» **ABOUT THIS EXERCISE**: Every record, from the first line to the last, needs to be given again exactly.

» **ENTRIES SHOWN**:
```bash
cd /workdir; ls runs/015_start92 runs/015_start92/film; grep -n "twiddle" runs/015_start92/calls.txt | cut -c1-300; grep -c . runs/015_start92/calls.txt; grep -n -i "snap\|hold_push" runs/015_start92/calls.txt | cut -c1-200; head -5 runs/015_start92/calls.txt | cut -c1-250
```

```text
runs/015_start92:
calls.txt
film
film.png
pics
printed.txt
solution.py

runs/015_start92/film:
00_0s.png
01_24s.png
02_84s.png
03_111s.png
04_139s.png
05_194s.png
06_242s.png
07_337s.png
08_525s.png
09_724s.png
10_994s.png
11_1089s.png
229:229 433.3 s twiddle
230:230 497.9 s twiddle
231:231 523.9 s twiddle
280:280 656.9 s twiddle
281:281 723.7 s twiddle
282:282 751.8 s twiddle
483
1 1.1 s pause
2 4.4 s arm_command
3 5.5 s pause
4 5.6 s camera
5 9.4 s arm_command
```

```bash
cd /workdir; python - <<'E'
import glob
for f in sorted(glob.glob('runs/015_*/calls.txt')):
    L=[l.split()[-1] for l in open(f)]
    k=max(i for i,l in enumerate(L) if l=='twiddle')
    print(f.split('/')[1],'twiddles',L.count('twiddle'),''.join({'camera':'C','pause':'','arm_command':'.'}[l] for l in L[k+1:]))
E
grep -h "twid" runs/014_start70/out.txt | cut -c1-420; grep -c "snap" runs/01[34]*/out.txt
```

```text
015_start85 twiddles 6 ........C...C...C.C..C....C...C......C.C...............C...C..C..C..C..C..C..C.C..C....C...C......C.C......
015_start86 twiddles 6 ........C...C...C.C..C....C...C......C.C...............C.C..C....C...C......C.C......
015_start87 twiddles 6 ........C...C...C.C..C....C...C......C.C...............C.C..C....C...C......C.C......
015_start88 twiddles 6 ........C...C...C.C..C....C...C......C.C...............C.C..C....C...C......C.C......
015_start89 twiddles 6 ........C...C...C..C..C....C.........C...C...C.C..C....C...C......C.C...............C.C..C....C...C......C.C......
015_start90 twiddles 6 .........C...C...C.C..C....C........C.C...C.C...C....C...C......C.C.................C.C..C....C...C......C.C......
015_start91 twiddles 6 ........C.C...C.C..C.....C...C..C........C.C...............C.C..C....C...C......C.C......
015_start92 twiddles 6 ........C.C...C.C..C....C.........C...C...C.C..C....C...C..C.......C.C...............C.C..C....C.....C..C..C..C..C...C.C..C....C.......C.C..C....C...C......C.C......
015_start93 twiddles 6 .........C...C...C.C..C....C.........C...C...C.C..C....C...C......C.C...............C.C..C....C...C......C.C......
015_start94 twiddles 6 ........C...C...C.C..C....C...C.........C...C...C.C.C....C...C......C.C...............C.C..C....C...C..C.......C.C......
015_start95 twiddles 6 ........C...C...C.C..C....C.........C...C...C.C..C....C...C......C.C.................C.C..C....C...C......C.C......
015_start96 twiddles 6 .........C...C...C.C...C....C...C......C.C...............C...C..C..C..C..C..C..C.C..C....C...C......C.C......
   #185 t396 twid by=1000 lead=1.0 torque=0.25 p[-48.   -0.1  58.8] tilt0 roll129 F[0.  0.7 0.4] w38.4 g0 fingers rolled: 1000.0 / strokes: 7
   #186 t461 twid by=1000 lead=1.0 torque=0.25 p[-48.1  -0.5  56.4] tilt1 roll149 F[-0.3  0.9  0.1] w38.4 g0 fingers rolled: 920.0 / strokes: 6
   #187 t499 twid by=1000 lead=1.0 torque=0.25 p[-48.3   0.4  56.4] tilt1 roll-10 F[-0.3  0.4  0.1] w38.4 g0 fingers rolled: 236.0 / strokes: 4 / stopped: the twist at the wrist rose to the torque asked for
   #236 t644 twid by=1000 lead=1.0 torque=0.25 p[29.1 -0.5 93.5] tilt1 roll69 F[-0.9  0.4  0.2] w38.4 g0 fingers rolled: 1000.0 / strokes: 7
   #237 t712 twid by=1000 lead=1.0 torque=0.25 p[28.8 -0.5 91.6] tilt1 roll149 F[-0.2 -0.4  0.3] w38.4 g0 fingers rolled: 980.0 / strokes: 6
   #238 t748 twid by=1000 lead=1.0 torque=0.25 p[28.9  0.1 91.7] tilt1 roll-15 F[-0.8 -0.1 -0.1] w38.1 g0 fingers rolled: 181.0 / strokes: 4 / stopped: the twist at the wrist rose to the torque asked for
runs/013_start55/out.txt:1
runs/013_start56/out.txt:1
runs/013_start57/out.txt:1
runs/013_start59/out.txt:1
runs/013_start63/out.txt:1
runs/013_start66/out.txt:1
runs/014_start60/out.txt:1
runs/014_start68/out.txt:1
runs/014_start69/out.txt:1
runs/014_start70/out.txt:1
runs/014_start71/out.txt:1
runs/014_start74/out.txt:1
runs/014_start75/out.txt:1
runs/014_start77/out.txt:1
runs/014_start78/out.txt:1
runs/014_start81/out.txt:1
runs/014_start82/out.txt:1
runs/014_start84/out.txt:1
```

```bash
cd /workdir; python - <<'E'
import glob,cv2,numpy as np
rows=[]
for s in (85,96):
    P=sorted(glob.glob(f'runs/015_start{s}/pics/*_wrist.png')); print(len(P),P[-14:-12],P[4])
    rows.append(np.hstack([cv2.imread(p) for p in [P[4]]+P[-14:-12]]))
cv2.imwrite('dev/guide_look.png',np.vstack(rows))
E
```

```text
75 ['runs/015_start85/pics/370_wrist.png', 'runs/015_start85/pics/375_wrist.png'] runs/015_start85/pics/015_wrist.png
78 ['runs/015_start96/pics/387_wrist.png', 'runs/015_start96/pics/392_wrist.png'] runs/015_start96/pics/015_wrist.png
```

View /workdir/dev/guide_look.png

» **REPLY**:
```bash
cd /workdir; ls runs/015_start92 runs/015_start92/film; grep -n "twiddle" runs/015_start92/calls.txt | cut -c1-300; grep -c . runs/015_start92/calls.txt; grep -n -i "snap\|hold_push" runs/015_start92/calls.txt | cut -c1-200; head -5 runs/015_start92/calls.txt | cut -c1-250
```

```text
runs/015_start92:
calls.txt
film
film.png
pics
printed.txt
solution.py

runs/015_start92/film:
00_0s.png
01_24s.png
02_84s.png
03_111s.png
04_139s.png
05_194s.png
06_242s.png
07_337s.png
08_525s.png
09_724s.png
10_994s.png
11_1089s.png
229:229 433.3 s twiddle
230:230 497.9 s twiddle
231:231 523.9 s twiddle
280:280 656.9 s twiddle
281:281 723.7 s twiddle
282:282 751.8 s twiddle
483
1 1.1 s pause
2 4.4 s arm_command
3 5.5 s pause
4 5.6 s camera
5 9.4 s arm_command
```

```bash
cd /workdir; python - <<'E'
import glob
for f in sorted(glob.glob('runs/015_*/calls.txt')):
    L=[l.split()[-1] for l in open(f)]
    k=max(i for i,l in enumerate(L) if l=='twiddle')
    print(f.split('/')[1],'twiddles',L.count('twiddle'),''.join({'camera':'C','pause':'','arm_command':'.'}[l] for l in L[k+1:]))
E
grep -h "twid" runs/014_start70/out.txt | cut -c1-420; grep -c "snap" runs/01[34]*/out.txt
```

```text
015_start85 twiddles 6 ........C...C...C.C..C....C...C......C.C...............C...C..C..C..C..C..C..C.C..C....C...C......C.C......
015_start86 twiddles 6 ........C...C...C.C..C....C...C......C.C...............C.C..C....C...C......C.C......
015_start87 twiddles 6 ........C...C...C.C..C....C...C......C.C...............C.C..C....C...C......C.C......
015_start88 twiddles 6 ........C...C...C.C..C....C...C......C.C...............C.C..C....C...C......C.C......
015_start89 twiddles 6 ........C...C...C..C..C....C.........C...C...C.C..C....C...C......C.C...............C.C..C....C...C......C.C......
015_start90 twiddles 6 .........C...C...C.C..C....C........C.C...C.C...C....C...C......C.C.................C.C..C....C...C......C.C......
015_start91 twiddles 6 ........C.C...C.C..C.....C...C..C........C.C...............C.C..C....C...C......C.C......
015_start92 twiddles 6 ........C.C...C.C..C....C.........C...C...C.C..C....C...C..C.......C.C...............C.C..C....C.....C..C..C..C..C...C.C..C....C.......C.C..C....C...C......C.C......
015_start93 twiddles 6 .........C...C...C.C..C....C.........C...C...C.C..C....C...C......C.C...............C.C..C....C...C......C.C......
015_start94 twiddles 6 ........C...C...C.C..C....C...C.........C...C...C.C.C....C...C......C.C...............C.C..C....C...C..C.......C.C......
015_start95 twiddles 6 ........C...C...C.C..C....C.........C...C...C.C..C....C...C......C.C.................C.C..C....C...C......C.C......
015_start96 twiddles 6 .........C...C...C.C...C....C...C......C.C...............C...C..C..C..C..C..C..C.C..C....C...C......C.C......
   #185 t396 twid by=1000 lead=1.0 torque=0.25 p[-48.   -0.1  58.8] tilt0 roll129 F[0.  0.7 0.4] w38.4 g0 fingers rolled: 1000.0 / strokes: 7
   #186 t461 twid by=1000 lead=1.0 torque=0.25 p[-48.1  -0.5  56.4] tilt1 roll149 F[-0.3  0.9  0.1] w38.4 g0 fingers rolled: 920.0 / strokes: 6
   #187 t499 twid by=1000 lead=1.0 torque=0.25 p[-48.3   0.4  56.4] tilt1 roll-10 F[-0.3  0.4  0.1] w38.4 g0 fingers rolled: 236.0 / strokes: 4 / stopped: the twist at the wrist rose to the torque asked for
   #236 t644 twid by=1000 lead=1.0 torque=0.25 p[29.1 -0.5 93.5] tilt1 roll69 F[-0.9  0.4  0.2] w38.4 g0 fingers rolled: 1000.0 / strokes: 7
   #237 t712 twid by=1000 lead=1.0 torque=0.25 p[28.8 -0.5 91.6] tilt1 roll149 F[-0.2 -0.4  0.3] w38.4 g0 fingers rolled: 980.0 / strokes: 6
   #238 t748 twid by=1000 lead=1.0 torque=0.25 p[28.9  0.1 91.7] tilt1 roll-15 F[-0.8 -0.1 -0.1] w38.1 g0 fingers rolled: 181.0 / strokes: 4 / stopped: the twist at the wrist rose to the torque asked for
runs/013_start55/out.txt:1
runs/013_start56/out.txt:1
runs/013_start57/out.txt:1
runs/013_start59/out.txt:1
runs/013_start63/out.txt:1
runs/013_start66/out.txt:1
runs/014_start60/out.txt:1
runs/014_start68/out.txt:1
runs/014_start69/out.txt:1
runs/014_start70/out.txt:1
runs/014_start71/out.txt:1
runs/014_start74/out.txt:1
runs/014_start75/out.txt:1
runs/014_start77/out.txt:1
runs/014_start78/out.txt:1
runs/014_start81/out.txt:1
runs/014_start82/out.txt:1
runs/014_start84/out.txt:1
```

```bash
cd /workdir; python - <<'E'
import glob,cv2,numpy as np
rows=[]
for s in (85,96):
    P=sorted(glob.glob(f'runs/015_start{s}/pics/*_wrist.png')); print(len(P),P[-14:-12],P[4])
    rows.append(np.hstack([cv2.imread(p) for p in [P[4]]+P[-14:-12]]))
cv2.imwrite('dev/guide_look.png',np.vstack(rows))
E
```

```text
75 ['runs/015_start85/pics/370_wrist.png', 'runs/015_start85/pics/375_wrist.png'] runs/015_start85/pics/015_wrist.png
78 ['runs/015_start96/pics/387_wrist.png', 'runs/015_start96/pics/392_wrist.png'] runs/015_start96/pics/015_wrist.png
```

View /workdir/dev/guide_look.png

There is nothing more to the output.